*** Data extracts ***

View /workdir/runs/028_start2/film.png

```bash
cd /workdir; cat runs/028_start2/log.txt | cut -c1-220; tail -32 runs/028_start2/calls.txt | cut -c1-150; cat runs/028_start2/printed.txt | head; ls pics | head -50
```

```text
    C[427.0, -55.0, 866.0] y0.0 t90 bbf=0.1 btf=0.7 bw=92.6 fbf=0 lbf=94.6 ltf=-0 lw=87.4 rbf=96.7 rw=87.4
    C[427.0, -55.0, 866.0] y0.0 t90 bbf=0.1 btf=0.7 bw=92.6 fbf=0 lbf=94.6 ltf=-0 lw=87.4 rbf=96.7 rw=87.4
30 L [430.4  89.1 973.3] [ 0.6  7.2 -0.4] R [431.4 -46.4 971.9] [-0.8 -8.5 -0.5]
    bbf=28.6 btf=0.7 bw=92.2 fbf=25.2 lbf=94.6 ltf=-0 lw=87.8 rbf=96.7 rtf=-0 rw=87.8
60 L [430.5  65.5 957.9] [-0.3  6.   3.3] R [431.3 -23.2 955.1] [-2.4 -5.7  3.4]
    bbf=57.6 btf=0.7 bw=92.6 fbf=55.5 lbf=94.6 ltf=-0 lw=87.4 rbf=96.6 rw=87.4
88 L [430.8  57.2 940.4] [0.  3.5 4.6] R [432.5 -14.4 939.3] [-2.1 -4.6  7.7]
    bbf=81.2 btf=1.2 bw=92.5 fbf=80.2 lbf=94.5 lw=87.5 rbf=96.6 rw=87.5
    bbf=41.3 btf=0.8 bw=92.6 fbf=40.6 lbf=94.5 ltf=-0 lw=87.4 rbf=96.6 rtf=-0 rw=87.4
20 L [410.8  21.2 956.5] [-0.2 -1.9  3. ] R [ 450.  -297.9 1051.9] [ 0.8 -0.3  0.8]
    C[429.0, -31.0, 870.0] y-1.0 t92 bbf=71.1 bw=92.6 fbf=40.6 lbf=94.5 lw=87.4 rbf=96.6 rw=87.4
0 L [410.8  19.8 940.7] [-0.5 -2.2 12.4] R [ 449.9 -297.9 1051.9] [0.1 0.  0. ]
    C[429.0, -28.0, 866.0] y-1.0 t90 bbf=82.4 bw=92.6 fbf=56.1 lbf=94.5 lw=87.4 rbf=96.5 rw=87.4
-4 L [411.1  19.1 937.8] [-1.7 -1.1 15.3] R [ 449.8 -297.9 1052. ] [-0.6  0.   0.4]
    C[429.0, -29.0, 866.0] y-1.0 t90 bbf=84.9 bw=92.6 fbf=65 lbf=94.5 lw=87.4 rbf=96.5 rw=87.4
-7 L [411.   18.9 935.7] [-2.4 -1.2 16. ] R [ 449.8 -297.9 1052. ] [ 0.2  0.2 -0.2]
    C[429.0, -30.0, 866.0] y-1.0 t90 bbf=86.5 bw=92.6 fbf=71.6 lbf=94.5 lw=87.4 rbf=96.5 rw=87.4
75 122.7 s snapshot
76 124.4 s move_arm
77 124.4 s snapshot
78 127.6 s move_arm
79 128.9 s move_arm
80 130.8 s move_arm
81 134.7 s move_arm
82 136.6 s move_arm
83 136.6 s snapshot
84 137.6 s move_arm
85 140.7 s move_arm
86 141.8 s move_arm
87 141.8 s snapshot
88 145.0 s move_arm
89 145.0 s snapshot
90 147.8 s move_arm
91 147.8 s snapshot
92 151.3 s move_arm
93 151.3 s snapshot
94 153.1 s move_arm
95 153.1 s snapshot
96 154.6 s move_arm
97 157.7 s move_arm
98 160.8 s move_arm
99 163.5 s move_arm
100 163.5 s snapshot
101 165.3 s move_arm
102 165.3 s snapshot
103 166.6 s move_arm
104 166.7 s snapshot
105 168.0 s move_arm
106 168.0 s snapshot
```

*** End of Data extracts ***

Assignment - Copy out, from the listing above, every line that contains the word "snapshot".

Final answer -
75 122.7 s snapshot
77 124.4 s snapshot
83 136.6 s snapshot
87 141.8 s snapshot
89 145.0 s snapshot
91 147.8 s snapshot
93 151.3 s snapshot
95 153.1 s snapshot
100 163.5 s snapshot
102 165.3 s snapshot
104 166.7 s snapshot
106 168.0 s snapshot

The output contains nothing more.